Now, Revanth Reddy is being seen as a fusion of both legacies. His government is pushing mega water projects for Hyderabad, cracking down on lake encroachments through HYDRAA, while simultaneously wooing investments in IT, pharma, and manufacturing. Alongside, his farmer-friendly initiatives aim to revive the rural economy.
By bringing together Naidu’s urban-tech vision with YSR’s welfare-driven development, Revanth is seen as the leader who can shape Hyderabad’s future while addressing Telangana’s agrarian roots.
Visionary leadership, not stopgap fixes
What makes this initiative stand out is not the scale of investment, but the time frame. Politicians usually think in five-year terms. Revanth is planning for 50 to 100 years, making sure that Hyderabad remains a water-secure metropolis even as its population increases and industries expand.

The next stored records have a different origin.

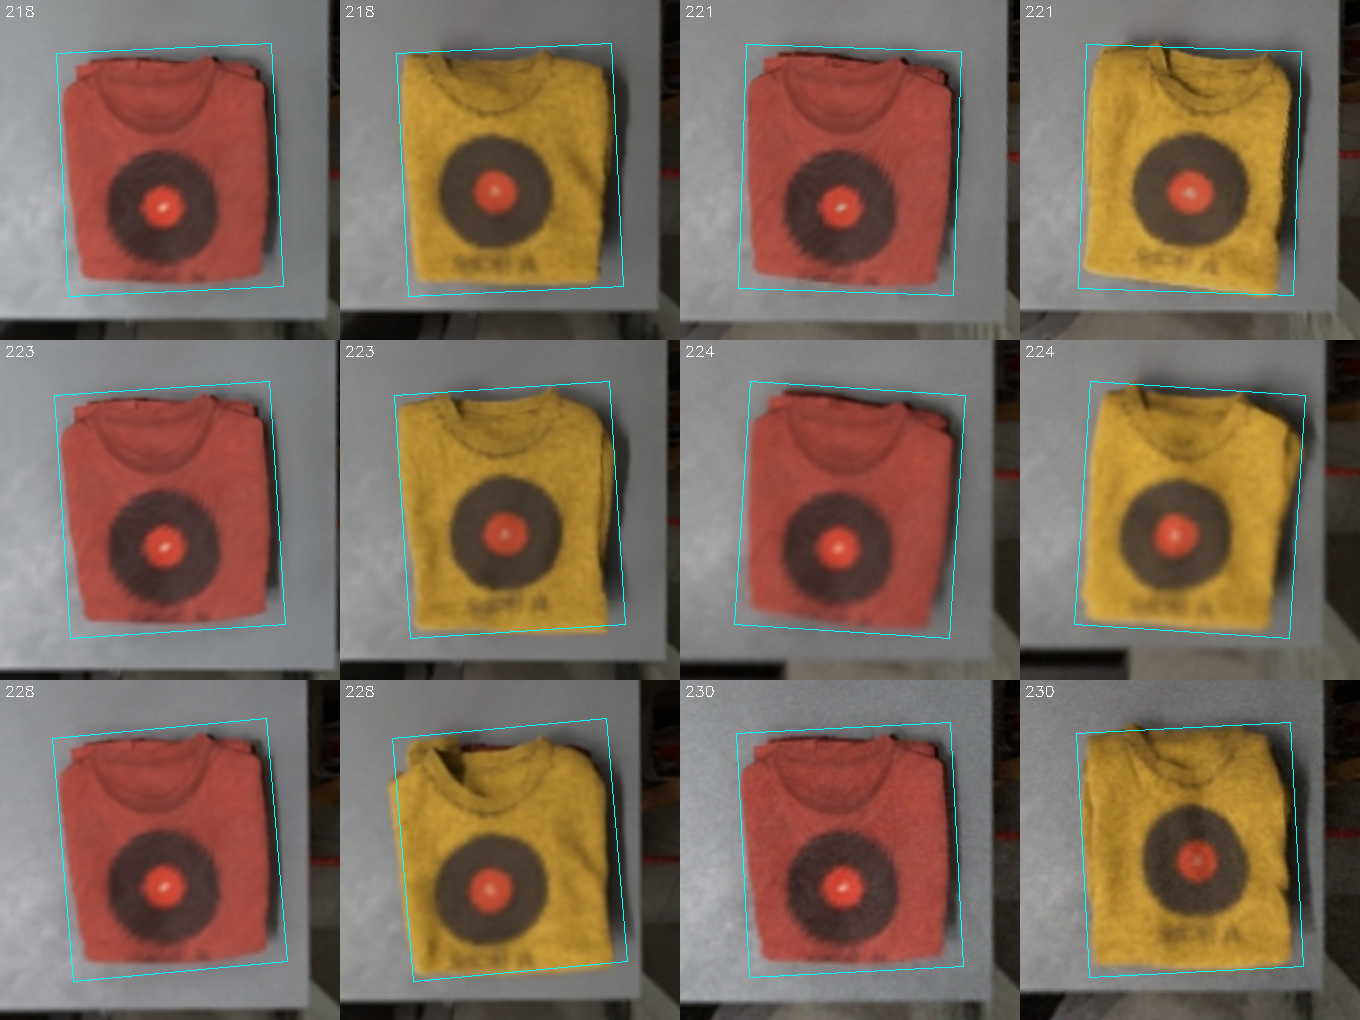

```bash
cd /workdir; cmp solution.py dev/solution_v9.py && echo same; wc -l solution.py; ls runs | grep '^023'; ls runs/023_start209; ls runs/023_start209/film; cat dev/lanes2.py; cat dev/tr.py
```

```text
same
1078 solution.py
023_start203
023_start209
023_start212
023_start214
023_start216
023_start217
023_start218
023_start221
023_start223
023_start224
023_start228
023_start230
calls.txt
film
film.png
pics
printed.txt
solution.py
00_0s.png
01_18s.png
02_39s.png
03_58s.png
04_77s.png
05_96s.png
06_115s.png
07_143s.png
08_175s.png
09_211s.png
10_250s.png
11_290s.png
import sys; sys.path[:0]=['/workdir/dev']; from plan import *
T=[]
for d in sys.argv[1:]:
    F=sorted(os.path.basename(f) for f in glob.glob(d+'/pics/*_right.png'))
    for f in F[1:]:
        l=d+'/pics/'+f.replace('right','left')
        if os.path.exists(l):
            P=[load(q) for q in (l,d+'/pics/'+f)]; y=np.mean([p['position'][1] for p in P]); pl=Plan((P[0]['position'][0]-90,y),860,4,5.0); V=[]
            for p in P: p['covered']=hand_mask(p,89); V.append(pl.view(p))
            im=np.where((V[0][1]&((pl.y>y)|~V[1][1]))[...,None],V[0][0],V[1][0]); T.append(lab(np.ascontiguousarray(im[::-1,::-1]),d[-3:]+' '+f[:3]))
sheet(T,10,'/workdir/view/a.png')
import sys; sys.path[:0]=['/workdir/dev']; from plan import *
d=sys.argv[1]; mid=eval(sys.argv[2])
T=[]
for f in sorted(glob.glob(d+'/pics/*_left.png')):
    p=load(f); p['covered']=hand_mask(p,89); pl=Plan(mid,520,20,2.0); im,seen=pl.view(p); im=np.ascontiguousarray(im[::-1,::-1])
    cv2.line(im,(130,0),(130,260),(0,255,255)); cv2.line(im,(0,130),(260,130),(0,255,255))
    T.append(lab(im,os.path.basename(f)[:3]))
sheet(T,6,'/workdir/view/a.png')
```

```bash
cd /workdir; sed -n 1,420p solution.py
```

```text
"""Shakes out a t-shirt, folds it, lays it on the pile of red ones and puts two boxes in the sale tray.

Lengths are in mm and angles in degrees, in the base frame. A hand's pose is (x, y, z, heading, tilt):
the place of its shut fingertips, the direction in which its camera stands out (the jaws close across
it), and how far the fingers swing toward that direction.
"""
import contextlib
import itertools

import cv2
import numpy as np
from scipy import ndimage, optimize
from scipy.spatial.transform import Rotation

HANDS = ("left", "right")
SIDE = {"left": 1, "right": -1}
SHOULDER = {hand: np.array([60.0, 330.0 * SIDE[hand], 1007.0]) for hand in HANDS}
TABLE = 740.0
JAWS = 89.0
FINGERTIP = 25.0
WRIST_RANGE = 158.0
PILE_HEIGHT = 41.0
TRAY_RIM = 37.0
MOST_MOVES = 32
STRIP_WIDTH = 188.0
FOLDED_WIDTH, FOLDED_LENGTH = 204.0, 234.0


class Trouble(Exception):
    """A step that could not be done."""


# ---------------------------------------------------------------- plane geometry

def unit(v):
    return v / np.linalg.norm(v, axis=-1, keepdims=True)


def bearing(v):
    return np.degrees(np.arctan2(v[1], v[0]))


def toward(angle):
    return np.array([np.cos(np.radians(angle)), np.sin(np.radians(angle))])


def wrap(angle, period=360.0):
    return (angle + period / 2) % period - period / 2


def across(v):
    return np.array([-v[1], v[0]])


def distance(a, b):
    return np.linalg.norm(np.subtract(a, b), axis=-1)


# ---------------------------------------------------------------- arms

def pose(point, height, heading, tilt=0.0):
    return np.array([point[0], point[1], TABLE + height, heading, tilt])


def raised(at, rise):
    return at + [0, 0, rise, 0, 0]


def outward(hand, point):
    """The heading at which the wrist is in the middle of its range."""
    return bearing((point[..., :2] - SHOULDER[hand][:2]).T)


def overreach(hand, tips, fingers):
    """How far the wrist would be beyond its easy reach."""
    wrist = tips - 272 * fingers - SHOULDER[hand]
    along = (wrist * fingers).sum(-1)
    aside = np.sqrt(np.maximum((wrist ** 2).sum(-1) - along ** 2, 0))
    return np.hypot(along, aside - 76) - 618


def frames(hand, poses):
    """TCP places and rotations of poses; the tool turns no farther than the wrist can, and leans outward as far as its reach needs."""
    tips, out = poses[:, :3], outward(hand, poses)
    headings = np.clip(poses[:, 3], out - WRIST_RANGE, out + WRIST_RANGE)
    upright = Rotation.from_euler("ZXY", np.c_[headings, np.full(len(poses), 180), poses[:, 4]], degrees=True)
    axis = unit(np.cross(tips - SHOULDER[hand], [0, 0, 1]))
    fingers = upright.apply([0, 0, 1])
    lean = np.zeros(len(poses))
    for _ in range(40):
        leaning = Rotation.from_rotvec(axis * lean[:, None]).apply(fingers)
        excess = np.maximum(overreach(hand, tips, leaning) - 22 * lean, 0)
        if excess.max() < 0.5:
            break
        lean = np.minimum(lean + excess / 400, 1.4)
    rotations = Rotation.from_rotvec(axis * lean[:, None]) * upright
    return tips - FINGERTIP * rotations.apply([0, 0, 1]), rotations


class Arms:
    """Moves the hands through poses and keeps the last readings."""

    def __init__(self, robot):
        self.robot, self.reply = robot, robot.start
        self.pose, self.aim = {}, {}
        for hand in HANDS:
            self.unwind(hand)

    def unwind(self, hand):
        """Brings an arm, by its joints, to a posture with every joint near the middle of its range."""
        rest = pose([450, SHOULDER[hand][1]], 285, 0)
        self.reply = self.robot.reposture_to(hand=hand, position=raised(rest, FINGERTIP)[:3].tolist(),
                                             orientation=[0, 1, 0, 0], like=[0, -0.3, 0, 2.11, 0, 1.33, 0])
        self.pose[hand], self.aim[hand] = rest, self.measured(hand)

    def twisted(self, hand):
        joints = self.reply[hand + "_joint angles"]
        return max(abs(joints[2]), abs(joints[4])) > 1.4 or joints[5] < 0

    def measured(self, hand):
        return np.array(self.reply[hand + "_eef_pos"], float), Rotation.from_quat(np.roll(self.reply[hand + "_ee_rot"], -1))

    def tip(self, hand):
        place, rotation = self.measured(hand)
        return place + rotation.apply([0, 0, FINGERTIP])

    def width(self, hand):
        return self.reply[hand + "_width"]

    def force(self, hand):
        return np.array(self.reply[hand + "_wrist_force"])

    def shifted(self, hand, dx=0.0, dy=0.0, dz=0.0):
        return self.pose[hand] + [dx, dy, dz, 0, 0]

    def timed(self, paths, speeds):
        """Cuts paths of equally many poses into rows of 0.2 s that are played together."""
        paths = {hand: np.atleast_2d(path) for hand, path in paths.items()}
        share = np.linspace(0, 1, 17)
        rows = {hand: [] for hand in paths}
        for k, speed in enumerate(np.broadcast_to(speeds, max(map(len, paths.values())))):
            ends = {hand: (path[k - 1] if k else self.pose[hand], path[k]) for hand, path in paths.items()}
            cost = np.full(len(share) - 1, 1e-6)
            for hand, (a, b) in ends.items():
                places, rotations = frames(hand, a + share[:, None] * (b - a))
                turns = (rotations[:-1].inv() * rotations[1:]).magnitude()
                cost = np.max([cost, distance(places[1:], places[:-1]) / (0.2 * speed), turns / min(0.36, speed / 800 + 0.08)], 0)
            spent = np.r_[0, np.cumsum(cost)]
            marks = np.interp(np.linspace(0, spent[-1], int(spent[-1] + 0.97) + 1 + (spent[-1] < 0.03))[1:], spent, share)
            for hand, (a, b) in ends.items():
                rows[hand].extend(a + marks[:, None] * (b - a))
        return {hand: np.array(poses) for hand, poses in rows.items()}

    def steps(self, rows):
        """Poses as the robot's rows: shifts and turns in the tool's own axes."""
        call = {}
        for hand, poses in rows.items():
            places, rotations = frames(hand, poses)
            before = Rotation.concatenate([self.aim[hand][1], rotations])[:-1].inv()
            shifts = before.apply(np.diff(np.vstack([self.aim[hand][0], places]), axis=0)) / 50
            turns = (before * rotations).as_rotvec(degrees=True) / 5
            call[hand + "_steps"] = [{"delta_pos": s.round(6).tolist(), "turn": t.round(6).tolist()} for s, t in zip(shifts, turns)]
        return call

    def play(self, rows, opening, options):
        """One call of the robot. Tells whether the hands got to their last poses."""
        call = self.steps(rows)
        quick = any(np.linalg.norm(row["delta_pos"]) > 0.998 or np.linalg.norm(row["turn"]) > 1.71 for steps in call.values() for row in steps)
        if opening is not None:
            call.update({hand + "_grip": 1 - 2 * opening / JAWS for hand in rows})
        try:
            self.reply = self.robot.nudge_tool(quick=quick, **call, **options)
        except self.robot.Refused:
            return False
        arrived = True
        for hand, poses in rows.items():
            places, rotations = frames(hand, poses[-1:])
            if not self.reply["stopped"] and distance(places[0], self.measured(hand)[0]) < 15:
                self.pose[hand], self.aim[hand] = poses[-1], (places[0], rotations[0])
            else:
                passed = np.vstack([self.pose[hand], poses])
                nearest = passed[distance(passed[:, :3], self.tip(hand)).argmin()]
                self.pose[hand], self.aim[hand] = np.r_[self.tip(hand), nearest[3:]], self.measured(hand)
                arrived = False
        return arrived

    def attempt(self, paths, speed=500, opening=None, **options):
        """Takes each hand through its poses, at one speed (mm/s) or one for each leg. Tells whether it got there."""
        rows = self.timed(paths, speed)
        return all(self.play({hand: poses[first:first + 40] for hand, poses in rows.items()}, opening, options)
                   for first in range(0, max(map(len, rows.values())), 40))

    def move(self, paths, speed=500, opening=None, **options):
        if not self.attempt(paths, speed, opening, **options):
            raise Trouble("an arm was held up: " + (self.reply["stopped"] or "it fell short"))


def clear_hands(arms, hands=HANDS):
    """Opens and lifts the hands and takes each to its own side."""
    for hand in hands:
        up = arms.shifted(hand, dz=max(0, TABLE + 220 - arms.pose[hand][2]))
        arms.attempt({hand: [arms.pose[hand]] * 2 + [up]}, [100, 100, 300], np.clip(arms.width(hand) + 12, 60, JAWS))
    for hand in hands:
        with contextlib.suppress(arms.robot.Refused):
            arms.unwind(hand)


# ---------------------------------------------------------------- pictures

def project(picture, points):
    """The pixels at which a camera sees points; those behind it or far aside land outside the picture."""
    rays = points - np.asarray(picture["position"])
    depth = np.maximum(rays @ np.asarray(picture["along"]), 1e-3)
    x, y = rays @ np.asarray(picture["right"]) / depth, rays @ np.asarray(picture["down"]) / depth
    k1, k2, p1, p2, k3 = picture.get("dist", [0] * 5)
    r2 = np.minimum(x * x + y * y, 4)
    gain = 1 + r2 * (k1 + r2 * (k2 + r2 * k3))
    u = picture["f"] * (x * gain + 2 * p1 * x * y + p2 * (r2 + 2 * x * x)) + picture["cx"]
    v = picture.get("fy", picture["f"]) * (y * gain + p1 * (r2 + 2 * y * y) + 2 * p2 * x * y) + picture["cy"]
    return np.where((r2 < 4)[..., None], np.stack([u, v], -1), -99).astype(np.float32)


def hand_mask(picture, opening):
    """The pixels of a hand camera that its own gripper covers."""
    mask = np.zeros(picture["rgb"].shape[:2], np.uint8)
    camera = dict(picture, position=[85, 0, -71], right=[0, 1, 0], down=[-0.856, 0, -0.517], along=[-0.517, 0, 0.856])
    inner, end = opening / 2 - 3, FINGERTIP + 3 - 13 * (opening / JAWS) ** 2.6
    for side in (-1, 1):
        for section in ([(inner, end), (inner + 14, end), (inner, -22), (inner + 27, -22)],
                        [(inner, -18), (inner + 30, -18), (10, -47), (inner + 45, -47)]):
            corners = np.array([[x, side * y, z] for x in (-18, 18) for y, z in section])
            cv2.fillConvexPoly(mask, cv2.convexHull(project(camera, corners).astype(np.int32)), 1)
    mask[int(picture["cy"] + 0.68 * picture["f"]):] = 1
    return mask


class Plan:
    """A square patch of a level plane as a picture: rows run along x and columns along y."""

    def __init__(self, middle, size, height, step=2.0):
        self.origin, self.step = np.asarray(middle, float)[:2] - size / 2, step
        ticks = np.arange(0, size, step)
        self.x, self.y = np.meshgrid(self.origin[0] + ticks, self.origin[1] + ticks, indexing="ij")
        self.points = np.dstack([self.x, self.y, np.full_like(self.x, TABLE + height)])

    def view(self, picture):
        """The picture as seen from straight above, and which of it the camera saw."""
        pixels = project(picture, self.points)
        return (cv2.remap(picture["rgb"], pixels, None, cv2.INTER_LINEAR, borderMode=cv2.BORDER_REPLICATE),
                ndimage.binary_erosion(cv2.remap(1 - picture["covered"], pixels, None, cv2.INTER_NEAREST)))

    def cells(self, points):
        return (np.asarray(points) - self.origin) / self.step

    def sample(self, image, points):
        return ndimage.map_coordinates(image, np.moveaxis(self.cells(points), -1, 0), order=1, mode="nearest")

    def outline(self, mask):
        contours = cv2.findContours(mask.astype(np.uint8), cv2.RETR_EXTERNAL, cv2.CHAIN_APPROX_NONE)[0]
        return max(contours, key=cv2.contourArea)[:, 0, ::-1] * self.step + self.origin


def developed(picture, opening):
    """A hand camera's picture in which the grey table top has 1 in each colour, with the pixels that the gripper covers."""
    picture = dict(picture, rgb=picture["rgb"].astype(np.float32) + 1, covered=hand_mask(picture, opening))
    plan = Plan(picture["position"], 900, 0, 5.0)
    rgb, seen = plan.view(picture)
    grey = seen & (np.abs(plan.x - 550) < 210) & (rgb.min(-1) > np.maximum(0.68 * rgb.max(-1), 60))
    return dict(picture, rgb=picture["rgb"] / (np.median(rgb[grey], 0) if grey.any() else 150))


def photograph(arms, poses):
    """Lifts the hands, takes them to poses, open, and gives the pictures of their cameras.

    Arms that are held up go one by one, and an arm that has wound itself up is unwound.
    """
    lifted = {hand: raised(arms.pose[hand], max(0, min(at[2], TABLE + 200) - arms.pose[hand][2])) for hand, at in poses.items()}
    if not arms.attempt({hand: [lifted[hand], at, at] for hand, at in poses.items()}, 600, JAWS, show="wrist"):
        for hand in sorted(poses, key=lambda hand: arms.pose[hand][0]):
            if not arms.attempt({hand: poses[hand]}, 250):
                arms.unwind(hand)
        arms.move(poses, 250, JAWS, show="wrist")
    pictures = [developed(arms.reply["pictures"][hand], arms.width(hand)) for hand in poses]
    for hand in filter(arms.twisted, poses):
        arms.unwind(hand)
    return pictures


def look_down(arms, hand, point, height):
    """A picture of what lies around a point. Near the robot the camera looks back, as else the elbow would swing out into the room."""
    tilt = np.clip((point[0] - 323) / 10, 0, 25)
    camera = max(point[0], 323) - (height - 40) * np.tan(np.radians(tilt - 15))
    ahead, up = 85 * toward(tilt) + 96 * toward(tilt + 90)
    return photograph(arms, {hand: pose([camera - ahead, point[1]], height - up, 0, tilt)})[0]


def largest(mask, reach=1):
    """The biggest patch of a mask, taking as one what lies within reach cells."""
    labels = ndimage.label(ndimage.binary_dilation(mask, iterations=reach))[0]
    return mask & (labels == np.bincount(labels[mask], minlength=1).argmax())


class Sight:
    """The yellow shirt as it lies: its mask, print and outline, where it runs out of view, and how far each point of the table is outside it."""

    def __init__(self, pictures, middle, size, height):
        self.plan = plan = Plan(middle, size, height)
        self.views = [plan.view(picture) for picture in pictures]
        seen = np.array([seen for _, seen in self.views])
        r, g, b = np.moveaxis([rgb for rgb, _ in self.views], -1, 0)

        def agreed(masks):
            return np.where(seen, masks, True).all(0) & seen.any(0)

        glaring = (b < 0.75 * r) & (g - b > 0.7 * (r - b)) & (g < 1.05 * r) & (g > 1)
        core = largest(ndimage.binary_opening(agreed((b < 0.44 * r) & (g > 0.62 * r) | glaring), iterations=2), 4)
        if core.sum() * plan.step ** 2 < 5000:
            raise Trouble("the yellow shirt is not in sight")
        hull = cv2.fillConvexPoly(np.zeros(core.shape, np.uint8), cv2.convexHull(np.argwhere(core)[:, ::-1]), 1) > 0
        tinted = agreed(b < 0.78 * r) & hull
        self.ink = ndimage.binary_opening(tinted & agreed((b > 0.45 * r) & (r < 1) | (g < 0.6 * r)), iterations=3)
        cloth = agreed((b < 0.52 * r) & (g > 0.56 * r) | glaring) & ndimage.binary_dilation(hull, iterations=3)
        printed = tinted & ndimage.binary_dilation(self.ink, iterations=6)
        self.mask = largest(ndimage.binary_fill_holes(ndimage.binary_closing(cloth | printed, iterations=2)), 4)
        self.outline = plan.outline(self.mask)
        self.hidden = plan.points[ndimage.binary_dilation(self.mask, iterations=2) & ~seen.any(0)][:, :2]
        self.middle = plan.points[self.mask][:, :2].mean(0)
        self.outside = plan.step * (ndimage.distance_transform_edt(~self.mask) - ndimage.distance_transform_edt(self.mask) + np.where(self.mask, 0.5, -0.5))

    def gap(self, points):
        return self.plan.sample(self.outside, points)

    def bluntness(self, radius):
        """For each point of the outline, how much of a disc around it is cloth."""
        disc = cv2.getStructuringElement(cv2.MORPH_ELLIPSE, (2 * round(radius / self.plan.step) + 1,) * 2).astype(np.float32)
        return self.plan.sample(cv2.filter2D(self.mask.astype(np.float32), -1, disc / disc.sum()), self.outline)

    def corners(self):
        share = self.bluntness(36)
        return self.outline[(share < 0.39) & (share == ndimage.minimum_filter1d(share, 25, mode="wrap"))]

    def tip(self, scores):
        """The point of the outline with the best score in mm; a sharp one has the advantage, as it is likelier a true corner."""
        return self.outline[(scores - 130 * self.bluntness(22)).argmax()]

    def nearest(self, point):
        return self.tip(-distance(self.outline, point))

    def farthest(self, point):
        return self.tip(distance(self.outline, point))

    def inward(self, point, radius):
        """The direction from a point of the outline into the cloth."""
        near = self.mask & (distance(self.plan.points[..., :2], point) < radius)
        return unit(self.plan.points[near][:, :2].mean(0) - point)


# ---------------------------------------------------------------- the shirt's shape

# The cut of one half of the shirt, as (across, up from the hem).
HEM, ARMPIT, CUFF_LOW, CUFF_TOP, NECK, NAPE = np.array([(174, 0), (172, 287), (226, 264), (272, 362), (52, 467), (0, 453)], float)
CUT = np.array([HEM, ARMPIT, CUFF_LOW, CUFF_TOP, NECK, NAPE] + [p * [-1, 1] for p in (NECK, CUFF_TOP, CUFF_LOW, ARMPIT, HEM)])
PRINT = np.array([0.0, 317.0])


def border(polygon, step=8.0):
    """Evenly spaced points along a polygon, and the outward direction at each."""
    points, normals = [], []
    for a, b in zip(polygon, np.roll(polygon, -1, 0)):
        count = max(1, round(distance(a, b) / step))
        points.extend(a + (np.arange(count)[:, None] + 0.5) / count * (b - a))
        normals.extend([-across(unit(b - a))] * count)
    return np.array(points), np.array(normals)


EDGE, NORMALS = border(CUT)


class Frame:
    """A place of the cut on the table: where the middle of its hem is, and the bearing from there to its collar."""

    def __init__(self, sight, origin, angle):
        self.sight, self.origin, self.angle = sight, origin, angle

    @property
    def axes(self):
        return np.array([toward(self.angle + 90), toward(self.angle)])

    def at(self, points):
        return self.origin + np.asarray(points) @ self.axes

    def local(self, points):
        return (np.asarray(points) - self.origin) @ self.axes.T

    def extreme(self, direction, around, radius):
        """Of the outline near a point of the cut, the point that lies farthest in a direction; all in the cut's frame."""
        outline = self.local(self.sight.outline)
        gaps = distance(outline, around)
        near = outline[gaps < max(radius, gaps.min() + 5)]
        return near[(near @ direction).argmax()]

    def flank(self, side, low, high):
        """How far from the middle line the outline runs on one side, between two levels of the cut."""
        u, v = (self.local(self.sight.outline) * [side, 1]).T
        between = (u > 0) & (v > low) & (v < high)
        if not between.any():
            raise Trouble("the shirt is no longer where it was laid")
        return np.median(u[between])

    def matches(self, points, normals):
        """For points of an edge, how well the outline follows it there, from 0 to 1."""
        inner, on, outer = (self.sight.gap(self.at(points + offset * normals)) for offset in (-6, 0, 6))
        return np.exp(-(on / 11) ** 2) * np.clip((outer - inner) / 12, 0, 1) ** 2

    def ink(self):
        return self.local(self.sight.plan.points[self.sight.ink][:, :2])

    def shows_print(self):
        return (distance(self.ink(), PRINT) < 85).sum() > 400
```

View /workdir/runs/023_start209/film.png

By doing so, he’s also reshaping the narrative for urban areas: from short-term sops to long-term infrastructure vision. That’s leadership which focuses on building cities, not winning elections alone.
Hyderabad Rising
Hyderabad has always been a city of ambition – from Charminar to Cyber Towers, it has reinvented itself across centuries. But no city can thrive without water. With the Godavari projects, Revanth Reddy is not only quenching today’s thirst but ensuring that tomorrow’s Hyderabad – twice as big – will have enough water to drink.
In politics, promises are often forgotten after the applause fades. But in this case, the pipelines, reservoirs, and rivers will stand as enduring proof of a leader who looked a century ahead.